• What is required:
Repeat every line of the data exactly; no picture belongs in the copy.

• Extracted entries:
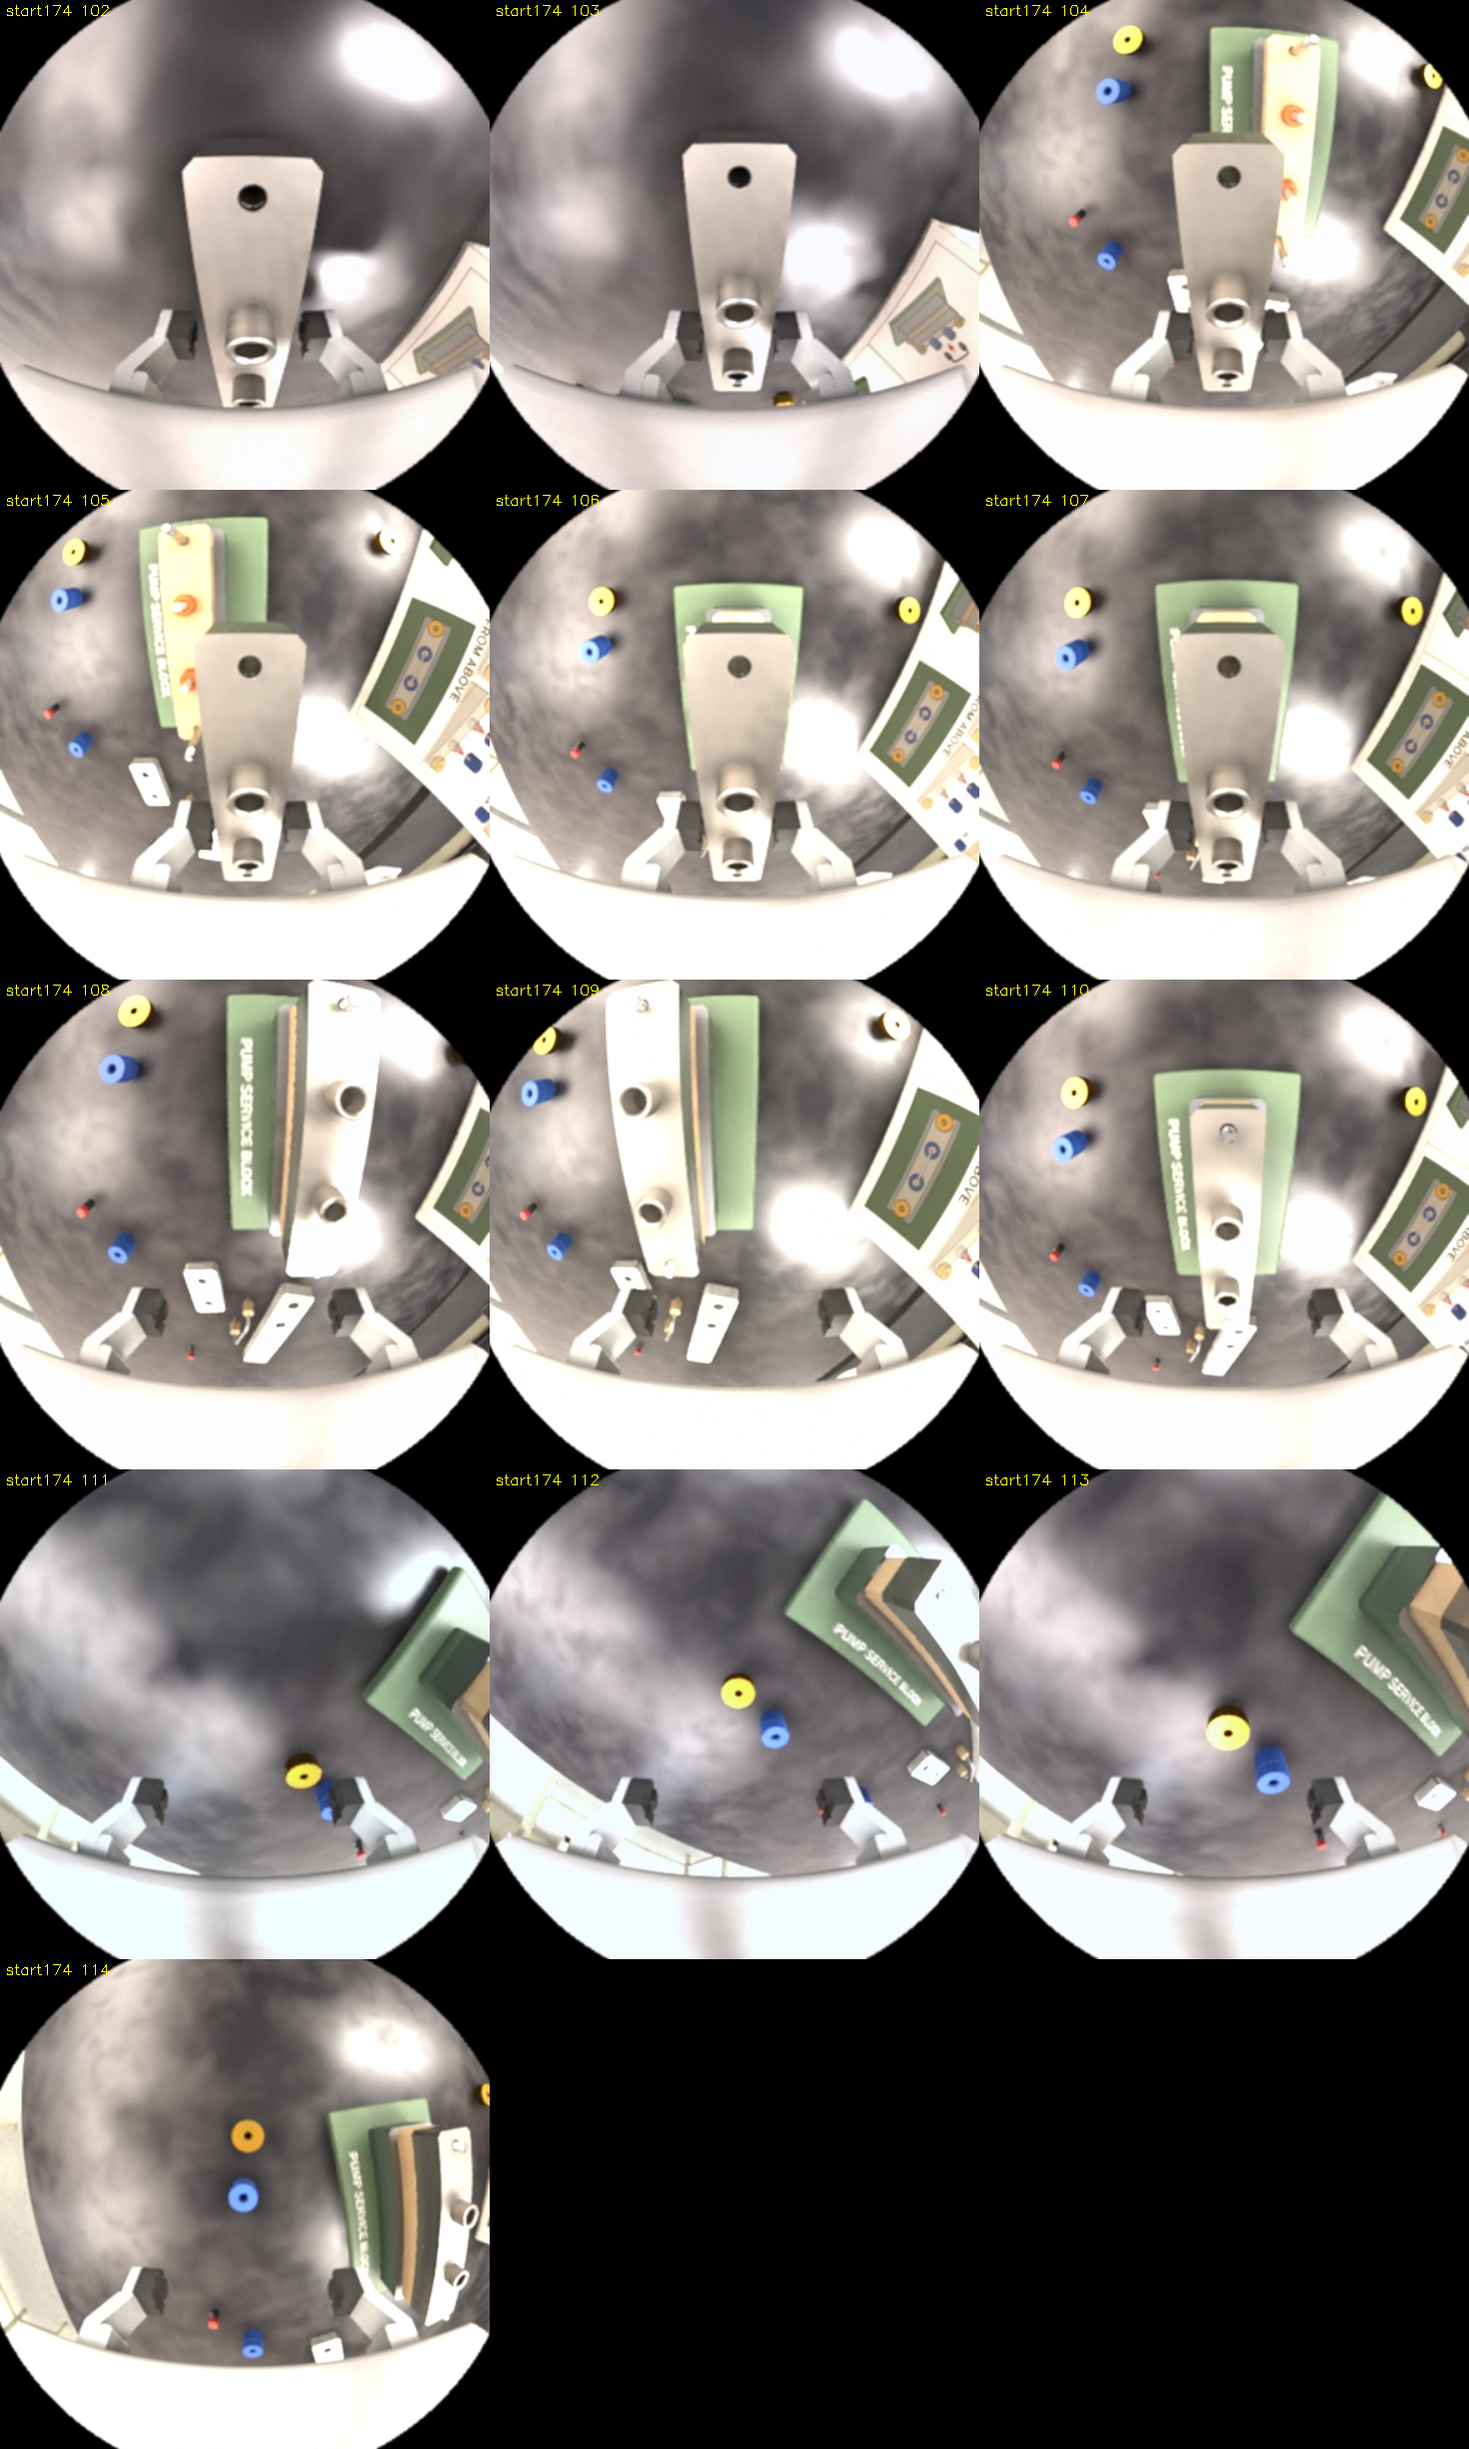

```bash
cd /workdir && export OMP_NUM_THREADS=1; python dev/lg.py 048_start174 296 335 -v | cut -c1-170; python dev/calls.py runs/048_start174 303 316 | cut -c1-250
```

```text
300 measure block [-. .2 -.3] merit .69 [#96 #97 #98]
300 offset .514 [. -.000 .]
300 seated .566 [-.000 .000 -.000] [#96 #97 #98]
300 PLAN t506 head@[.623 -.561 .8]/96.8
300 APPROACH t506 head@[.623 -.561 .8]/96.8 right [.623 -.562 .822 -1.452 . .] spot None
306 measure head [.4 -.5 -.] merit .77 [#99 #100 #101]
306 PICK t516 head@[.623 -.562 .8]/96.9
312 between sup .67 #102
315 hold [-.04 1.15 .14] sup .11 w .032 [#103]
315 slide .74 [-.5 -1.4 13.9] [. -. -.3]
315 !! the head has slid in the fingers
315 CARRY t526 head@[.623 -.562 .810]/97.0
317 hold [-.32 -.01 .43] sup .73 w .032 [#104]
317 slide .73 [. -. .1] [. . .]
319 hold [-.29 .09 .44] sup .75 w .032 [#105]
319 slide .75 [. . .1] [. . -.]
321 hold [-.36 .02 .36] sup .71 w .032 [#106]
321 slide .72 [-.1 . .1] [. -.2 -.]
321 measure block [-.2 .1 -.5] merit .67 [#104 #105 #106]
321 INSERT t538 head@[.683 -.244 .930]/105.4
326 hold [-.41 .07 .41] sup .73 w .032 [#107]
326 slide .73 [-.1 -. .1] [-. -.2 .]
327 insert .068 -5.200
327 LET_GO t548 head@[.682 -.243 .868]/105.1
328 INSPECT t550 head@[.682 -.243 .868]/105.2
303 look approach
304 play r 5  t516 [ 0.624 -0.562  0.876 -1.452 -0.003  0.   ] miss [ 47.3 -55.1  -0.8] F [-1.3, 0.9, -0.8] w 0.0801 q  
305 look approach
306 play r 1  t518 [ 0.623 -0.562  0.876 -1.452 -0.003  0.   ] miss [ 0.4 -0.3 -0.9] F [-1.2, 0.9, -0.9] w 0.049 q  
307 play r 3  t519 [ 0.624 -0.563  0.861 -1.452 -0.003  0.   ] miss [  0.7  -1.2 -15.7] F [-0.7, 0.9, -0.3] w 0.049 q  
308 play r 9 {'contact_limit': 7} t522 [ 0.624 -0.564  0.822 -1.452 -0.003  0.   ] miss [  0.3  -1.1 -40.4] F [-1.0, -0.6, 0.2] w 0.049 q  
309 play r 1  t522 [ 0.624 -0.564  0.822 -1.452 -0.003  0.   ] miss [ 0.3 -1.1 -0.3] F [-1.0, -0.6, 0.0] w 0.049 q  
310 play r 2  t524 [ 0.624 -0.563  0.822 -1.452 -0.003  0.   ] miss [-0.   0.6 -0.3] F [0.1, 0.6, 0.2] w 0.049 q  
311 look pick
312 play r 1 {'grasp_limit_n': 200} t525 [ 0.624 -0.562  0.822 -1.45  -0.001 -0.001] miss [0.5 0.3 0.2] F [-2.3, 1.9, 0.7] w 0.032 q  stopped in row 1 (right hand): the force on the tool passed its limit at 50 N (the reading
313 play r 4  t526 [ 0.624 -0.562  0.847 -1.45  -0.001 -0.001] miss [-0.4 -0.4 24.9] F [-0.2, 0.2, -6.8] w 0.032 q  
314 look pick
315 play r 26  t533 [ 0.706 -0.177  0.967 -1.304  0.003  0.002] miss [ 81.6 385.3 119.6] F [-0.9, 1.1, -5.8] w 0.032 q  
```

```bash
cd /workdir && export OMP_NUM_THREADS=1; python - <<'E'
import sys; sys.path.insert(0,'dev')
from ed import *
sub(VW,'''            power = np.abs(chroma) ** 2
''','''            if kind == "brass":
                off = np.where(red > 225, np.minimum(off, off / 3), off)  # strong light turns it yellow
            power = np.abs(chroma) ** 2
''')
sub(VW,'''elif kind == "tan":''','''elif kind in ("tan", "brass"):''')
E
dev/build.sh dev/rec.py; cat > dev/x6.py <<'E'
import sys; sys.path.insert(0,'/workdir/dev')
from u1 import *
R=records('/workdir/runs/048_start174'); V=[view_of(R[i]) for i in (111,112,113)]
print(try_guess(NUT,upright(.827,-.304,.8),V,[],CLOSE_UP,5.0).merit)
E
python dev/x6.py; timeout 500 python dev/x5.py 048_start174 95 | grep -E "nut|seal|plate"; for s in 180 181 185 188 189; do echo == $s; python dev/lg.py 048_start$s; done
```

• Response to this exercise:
```bash
cd /workdir && export OMP_NUM_THREADS=1; python dev/lg.py 048_start174 296 335 -v | cut -c1-170; python dev/calls.py runs/048_start174 303 316 | cut -c1-250
```

```text
300 measure block [-. .2 -.3] merit .69 [#96 #97 #98]
300 offset .514 [. -.000 .]
300 seated .566 [-.000 .000 -.000] [#96 #97 #98]
300 PLAN t506 head@[.623 -.561 .8]/96.8
300 APPROACH t506 head@[.623 -.561 .8]/96.8 right [.623 -.562 .822 -1.452 . .] spot None
306 measure head [.4 -.5 -.] merit .77 [#99 #100 #101]
306 PICK t516 head@[.623 -.562 .8]/96.9
312 between sup .67 #102
315 hold [-.04 1.15 .14] sup .11 w .032 [#103]
315 slide .74 [-.5 -1.4 13.9] [. -. -.3]
315 !! the head has slid in the fingers
315 CARRY t526 head@[.623 -.562 .810]/97.0
317 hold [-.32 -.01 .43] sup .73 w .032 [#104]
317 slide .73 [. -. .1] [. . .]
319 hold [-.29 .09 .44] sup .75 w .032 [#105]
319 slide .75 [. . .1] [. . -.]
321 hold [-.36 .02 .36] sup .71 w .032 [#106]
321 slide .72 [-.1 . .1] [. -.2 -.]
321 measure block [-.2 .1 -.5] merit .67 [#104 #105 #106]
321 INSERT t538 head@[.683 -.244 .930]/105.4
326 hold [-.41 .07 .41] sup .73 w .032 [#107]
326 slide .73 [-.1 -. .1] [-. -.2 .]
327 insert .068 -5.200
327 LET_GO t548 head@[.682 -.243 .868]/105.1
328 INSPECT t550 head@[.682 -.243 .868]/105.2
303 look approach
304 play r 5  t516 [ 0.624 -0.562  0.876 -1.452 -0.003  0.   ] miss [ 47.3 -55.1  -0.8] F [-1.3, 0.9, -0.8] w 0.0801 q  
305 look approach
306 play r 1  t518 [ 0.623 -0.562  0.876 -1.452 -0.003  0.   ] miss [ 0.4 -0.3 -0.9] F [-1.2, 0.9, -0.9] w 0.049 q  
307 play r 3  t519 [ 0.624 -0.563  0.861 -1.452 -0.003  0.   ] miss [  0.7  -1.2 -15.7] F [-0.7, 0.9, -0.3] w 0.049 q  
308 play r 9 {'contact_limit': 7} t522 [ 0.624 -0.564  0.822 -1.452 -0.003  0.   ] miss [  0.3  -1.1 -40.4] F [-1.0, -0.6, 0.2] w 0.049 q  
309 play r 1  t522 [ 0.624 -0.564  0.822 -1.452 -0.003  0.   ] miss [ 0.3 -1.1 -0.3] F [-1.0, -0.6, 0.0] w 0.049 q  
310 play r 2  t524 [ 0.624 -0.563  0.822 -1.452 -0.003  0.   ] miss [-0.   0.6 -0.3] F [0.1, 0.6, 0.2] w 0.049 q  
311 look pick
312 play r 1 {'grasp_limit_n': 200} t525 [ 0.624 -0.562  0.822 -1.45  -0.001 -0.001] miss [0.5 0.3 0.2] F [-2.3, 1.9, 0.7] w 0.032 q  stopped in row 1 (right hand): the force on the tool passed its limit at 50 N (the reading
313 play r 4  t526 [ 0.624 -0.562  0.847 -1.45  -0.001 -0.001] miss [-0.4 -0.4 24.9] F [-0.2, 0.2, -6.8] w 0.032 q  
314 look pick
315 play r 26  t533 [ 0.706 -0.177  0.967 -1.304  0.003  0.002] miss [ 81.6 385.3 119.6] F [-0.9, 1.1, -5.8] w 0.032 q  
```

```bash
cd /workdir && export OMP_NUM_THREADS=1; python - <<'E'
import sys; sys.path.insert(0,'dev')
from ed import *
sub(VW,'''            power = np.abs(chroma) ** 2
''','''            if kind == "brass":
                off = np.where(red > 225, np.minimum(off, off / 3), off)  # strong light turns it yellow
            power = np.abs(chroma) ** 2
''')
sub(VW,'''elif kind == "tan":''','''elif kind in ("tan", "brass"):''')
E
dev/build.sh dev/rec.py; cat > dev/x6.py <<'E'
import sys; sys.path.insert(0,'/workdir/dev')
from u1 import *
R=records('/workdir/runs/048_start174'); V=[view_of(R[i]) for i in (111,112,113)]
print(try_guess(NUT,upright(.827,-.304,.8),V,[],CLOSE_UP,5.0).merit)
E
python dev/x6.py; timeout 500 python dev/x5.py 048_start174 95 | grep -E "nut|seal|plate"; for s in 180 181 185 188 189; do echo == $s; python dev/lg.py 048_start$s; done
```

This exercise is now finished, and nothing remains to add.